Epidermal growth factor stimulates cell proliferation and inhibits functional differentiation of mouse mammary epithelial cells in culture.

Abstract

Mouse mammary epithelial cells cultured on collagen gels multiplied and produced casein and alpha-lactalbumin in response to insulin, cortisol, and PRL. The addition of epidermal growth factor (EGF) at 50 ng/ml increased the total number of epithelial cells by 30-40% and thymidine incorporation into DNA 4.7-fold after 5 days of culture.
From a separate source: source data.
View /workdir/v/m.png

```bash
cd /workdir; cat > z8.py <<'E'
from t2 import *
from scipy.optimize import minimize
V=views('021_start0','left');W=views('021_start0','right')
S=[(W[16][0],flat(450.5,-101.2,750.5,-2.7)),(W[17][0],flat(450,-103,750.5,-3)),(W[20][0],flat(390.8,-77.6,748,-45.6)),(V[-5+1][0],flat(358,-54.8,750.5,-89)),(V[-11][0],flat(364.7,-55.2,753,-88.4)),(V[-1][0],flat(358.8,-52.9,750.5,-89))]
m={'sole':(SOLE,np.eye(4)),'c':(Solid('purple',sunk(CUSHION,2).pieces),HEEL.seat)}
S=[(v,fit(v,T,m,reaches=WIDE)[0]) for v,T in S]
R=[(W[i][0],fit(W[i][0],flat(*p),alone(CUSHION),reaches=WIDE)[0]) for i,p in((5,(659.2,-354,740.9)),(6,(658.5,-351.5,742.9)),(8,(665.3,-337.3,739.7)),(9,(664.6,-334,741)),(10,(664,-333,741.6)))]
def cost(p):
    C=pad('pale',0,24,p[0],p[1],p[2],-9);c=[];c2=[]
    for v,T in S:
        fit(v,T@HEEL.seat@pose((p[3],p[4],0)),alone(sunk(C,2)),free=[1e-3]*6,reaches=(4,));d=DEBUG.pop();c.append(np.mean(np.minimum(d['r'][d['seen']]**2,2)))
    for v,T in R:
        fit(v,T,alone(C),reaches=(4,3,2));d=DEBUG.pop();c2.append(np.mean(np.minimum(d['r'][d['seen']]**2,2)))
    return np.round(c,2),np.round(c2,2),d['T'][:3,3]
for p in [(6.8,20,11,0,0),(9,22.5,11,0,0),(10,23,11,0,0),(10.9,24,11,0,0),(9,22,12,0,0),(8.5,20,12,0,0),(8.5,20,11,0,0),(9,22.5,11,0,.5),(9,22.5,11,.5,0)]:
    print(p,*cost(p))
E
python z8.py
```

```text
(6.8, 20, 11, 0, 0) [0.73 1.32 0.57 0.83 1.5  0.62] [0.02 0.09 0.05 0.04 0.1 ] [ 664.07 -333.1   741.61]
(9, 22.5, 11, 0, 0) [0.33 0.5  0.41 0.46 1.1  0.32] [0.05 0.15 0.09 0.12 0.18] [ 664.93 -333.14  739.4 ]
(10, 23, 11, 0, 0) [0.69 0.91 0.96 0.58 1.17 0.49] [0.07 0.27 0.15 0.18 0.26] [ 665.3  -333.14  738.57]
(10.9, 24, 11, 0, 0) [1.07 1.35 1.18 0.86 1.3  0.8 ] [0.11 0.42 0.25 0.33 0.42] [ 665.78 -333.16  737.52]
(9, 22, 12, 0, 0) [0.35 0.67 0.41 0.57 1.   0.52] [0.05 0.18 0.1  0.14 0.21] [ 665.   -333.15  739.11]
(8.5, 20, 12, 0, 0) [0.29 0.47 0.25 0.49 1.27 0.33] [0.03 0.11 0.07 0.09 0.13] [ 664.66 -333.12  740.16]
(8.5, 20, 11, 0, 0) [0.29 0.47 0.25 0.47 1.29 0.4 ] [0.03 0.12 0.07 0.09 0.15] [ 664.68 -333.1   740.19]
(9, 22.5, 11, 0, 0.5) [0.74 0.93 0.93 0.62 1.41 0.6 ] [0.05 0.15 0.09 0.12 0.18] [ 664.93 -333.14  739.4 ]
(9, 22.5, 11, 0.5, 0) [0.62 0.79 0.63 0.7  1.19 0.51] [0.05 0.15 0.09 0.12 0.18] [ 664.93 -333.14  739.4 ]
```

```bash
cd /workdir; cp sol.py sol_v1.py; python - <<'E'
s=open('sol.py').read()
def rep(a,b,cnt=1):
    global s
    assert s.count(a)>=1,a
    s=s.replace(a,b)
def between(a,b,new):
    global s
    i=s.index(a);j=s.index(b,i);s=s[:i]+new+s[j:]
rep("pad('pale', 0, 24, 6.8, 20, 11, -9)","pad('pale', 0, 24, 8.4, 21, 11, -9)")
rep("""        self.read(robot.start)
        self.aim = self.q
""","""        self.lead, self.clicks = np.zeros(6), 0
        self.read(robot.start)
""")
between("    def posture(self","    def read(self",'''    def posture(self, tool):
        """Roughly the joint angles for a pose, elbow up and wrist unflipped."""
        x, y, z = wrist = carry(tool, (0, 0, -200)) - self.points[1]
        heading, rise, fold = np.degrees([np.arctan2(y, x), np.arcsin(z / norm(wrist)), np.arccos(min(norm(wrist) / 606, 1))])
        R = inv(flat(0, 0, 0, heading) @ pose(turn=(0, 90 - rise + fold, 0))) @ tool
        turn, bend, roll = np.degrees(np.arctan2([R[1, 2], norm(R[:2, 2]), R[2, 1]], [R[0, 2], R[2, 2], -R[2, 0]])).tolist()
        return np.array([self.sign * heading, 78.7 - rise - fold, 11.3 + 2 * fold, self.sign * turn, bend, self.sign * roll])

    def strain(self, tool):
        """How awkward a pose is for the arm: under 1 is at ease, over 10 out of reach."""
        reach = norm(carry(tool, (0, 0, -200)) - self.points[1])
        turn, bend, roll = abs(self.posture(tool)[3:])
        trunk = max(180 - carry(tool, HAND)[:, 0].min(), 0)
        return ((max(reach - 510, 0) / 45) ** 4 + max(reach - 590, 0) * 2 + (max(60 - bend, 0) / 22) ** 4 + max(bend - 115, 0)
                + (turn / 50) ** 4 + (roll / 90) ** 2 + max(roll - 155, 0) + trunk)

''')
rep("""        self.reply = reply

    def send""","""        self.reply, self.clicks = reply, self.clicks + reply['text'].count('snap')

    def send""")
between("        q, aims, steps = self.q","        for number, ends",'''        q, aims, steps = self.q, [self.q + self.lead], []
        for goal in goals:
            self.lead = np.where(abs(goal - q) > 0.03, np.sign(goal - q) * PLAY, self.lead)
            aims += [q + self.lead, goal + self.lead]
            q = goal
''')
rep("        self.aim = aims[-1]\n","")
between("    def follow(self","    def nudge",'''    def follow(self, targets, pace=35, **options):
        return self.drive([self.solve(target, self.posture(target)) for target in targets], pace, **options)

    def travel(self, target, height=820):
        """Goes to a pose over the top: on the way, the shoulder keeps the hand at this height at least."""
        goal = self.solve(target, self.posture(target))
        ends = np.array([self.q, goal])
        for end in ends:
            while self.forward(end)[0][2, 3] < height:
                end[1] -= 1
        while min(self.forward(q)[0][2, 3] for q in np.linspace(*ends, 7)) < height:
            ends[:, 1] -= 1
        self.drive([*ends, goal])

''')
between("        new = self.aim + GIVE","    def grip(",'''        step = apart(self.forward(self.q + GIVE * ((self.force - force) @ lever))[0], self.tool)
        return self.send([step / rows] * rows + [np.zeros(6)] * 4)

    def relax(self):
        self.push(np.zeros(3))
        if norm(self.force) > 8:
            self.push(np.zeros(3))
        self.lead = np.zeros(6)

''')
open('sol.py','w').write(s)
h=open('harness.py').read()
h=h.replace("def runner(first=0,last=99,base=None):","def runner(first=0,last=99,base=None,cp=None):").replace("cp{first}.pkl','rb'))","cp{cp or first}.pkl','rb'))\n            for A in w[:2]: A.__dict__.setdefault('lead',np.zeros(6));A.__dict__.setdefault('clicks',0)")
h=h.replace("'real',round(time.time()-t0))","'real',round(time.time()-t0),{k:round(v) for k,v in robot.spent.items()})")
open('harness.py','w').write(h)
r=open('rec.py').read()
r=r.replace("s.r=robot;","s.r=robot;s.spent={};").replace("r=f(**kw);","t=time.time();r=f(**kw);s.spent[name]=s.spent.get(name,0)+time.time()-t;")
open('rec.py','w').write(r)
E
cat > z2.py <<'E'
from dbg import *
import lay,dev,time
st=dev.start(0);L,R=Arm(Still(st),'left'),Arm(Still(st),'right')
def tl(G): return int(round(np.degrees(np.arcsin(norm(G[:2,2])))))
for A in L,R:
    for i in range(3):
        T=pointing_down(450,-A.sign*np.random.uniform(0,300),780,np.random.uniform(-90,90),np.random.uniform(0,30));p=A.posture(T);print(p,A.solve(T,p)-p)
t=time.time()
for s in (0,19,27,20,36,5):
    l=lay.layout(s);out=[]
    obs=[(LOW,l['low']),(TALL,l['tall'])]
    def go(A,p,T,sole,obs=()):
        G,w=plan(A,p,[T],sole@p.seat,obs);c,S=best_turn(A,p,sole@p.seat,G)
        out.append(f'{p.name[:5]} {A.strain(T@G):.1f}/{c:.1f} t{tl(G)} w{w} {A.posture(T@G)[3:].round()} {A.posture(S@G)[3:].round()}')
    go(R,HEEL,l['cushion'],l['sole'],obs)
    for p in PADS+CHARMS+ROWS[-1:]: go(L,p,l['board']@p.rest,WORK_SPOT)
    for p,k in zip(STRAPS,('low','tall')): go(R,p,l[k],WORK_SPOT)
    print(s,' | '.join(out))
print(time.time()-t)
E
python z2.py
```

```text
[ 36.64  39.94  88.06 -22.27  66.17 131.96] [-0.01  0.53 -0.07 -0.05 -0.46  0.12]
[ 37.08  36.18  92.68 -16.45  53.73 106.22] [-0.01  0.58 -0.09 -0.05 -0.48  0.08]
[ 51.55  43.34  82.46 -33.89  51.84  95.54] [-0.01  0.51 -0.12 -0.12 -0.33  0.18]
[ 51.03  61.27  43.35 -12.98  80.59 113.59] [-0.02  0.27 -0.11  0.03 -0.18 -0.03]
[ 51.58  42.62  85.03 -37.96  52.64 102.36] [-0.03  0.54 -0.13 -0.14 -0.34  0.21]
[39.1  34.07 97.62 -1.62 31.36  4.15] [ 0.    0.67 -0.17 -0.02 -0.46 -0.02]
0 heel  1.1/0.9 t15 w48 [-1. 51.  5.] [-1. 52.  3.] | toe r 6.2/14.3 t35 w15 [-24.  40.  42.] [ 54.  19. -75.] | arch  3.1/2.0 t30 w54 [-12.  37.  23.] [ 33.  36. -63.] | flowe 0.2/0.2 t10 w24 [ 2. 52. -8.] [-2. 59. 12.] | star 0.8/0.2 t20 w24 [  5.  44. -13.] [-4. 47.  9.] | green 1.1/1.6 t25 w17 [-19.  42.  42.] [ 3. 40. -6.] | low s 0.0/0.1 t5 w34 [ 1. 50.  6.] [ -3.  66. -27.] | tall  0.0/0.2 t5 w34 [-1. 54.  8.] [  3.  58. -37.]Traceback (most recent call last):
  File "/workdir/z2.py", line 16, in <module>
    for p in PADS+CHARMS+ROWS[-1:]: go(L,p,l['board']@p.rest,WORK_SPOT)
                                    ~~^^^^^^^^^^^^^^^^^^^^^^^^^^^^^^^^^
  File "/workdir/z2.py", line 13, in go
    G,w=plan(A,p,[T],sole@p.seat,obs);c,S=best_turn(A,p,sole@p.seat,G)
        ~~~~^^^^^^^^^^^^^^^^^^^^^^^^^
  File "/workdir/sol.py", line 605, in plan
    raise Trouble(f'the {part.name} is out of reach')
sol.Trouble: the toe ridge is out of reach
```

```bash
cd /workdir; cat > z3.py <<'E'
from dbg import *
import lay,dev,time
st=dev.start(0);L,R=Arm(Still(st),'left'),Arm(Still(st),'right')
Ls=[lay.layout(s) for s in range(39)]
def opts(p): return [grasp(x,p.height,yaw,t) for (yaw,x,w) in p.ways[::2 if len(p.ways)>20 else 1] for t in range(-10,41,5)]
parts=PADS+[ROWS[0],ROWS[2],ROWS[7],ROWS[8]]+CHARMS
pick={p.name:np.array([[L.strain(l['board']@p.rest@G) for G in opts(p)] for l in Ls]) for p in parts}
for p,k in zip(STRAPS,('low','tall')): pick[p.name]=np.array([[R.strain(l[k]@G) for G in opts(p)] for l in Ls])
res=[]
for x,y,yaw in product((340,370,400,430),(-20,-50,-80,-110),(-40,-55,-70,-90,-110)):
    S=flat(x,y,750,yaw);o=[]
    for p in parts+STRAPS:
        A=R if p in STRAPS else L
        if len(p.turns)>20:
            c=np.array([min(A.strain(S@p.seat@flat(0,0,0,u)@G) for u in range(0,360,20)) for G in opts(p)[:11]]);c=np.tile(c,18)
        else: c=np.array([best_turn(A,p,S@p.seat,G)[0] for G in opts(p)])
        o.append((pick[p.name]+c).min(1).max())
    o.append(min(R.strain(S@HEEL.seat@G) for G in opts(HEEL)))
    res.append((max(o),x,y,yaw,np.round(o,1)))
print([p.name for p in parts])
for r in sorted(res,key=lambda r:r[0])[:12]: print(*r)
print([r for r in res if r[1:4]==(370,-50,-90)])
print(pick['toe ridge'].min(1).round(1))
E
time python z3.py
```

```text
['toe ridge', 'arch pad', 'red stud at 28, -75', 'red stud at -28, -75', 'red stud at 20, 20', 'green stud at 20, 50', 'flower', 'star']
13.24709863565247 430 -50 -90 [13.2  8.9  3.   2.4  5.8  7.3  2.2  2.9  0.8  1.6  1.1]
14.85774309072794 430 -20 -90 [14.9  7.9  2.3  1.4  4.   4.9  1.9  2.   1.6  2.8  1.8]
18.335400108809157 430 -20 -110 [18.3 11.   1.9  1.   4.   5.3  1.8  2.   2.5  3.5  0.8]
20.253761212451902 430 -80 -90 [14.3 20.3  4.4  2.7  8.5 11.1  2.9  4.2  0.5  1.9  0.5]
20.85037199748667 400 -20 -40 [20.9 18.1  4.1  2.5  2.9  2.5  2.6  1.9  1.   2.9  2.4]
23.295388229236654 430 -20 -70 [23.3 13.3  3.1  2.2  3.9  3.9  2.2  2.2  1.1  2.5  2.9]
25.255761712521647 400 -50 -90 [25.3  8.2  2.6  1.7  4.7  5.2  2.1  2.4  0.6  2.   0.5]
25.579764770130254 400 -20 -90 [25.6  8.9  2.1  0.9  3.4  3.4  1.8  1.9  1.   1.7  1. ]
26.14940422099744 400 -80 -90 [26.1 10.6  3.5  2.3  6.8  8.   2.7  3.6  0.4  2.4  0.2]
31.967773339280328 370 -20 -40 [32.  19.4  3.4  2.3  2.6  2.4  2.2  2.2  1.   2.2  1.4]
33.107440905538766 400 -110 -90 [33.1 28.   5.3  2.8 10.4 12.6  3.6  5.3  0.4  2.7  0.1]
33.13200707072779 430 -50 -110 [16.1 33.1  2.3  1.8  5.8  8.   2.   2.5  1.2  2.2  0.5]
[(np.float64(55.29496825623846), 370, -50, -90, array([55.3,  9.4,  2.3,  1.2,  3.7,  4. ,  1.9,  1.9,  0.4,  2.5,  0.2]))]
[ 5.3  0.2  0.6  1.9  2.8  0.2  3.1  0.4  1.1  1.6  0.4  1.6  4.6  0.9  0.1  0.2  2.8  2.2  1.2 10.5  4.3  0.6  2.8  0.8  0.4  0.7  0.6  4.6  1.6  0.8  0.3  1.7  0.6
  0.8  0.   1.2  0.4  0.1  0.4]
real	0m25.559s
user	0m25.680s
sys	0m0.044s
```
In contrast, EGF inhibited hormonal induction of the synthesis of casein and alpha-lactalbumin in those cells by about 45% and 55%, respectively, without inhibiting total protein synthesis. Furthermore, EGF decreased casein mRNA activity by 55% and increased total mRNA activity by 66% in cells cultured with the three hormones. These effects of EGF were apparent at 0.1 ng/ml and were maximal at 50-100 ng/ml and could be reversed by its removal from the medium, followed by the addition of anti-EGF antibody. The inhibition of casein synthesis by EGF was unaffected by the concentrations of insulin, cortisol, and PRL. Other growth factors, such as fibroblast growth factor, multiplication-stimulating activity, nerve growth factor, and platelet-derived growth factor, did not simulate the effects of EGF. Cytarabine (1 microgram/ml), which inhibited thymidine incorporation into DNA by 94%, did not block the inhibitory action of EGF on casein synthesis. These results suggest that EGF serves as a regulator of hormone-dependent growth and differentiation of mammary epithelial cells.